Patient Opinion exists so that people can share the story of their care and have conversations with hospitals and staff that improve services. So our editorial policy aims to publish as many of the stories we are told as we possibly can. However, in a few cases we may need to make some changes. Here are the guidelines we use to make sure that this is done sensitively and with minimum change.
There are four principles, which guide the Patient Opinion editorial policy:
1. Enable a clear, timely, public, constructive conversation about care.
2. Make giving feedback safe and easy for patients, service users and carers.
3. Encourage authentic feedback, based in personal experience.
4. Treat staff legally and fairly.
These principles guide the decisions made by editors. There are guidelines that come from these principles, which help our moderators to decide if and how they should edit a story.
Enable a clear, timely, public, constructive conversation about care
To ensure the conversation is constructive, we will:
(a) Reject postings which are primarily commercial, obscene or irrelevant.
(b) Reject postings relating to events which ended over three years ago.
(c) Reject postings which we suspect may be untruthful
(d) Remove obscene or offensive language, including racist, sexist, homophobic or other discriminatory material.

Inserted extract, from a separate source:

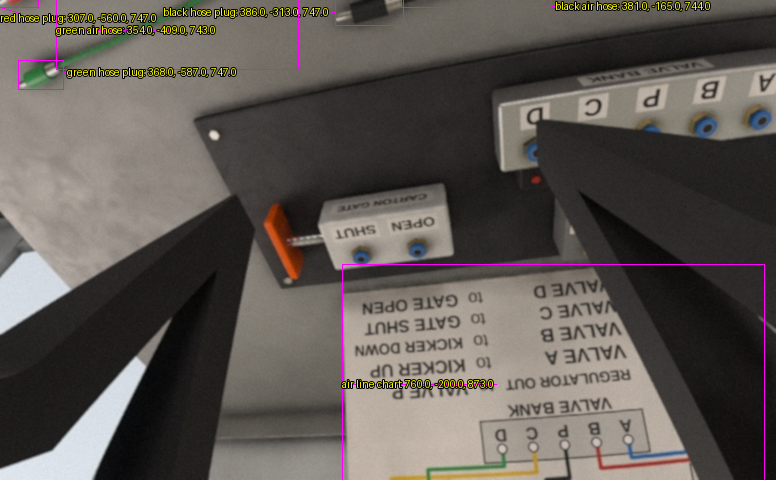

(e) Edit postings to remove words which are capable of defamatory meaning i.e. - imputations which injure the reputation or business of a person or a group of persons or effect how others treat the person or group of persons
(f) We may limit the length of stories, by heavily editing extremely long postings
To ensure the conversation is clear, we will:
(a) Consider changes to the story title to make it more helpful to other users.
(b) Replace upper case (CAPITALS) text with mixed case.
(c) Make minor changes to spelling, punctuation or layout to improve readability.
Make giving feedback safe and easy for patients, service users and carers
To avoid identifying individuals, we will:
(a) Remove all patient names from postings, even from positive postings.
(b) Remove details which might identify an individual, particularly where we suspect there are small numbers of staff or patients in any one treatment area. This may mean linking the posting to generic rather than specific services, e.g. to a hospital rather than a speciality
(c) Remove mention of specific dates and times.
(d) Remove details which identify, or allow readers to possibly identify, a health provider entity of less than 10 employees
(e) Remove details which identify, or allow readers to possibly identify, a group of individuals employed by or associated with the health provider entity. For example, a group of specialist doctors or a specific ward or managers or directors of a hospital.
Where there are postings that are part of a current, formal complaints procedure we will consider the impact of publishing them on the site. We will not publish postings if we become aware it could potentially prejudice any ongoing proceedings, whether they are complaints, claims, police coroner, or any other proceedings or investigation.
If we are concerned that the author of a posting may be vulnerable, we will take appropriate action to protect that person. This may include signposting the person to an appropriate agency for support, not publishing the postings or, in the most serious cases, we may contact the appropriate authority.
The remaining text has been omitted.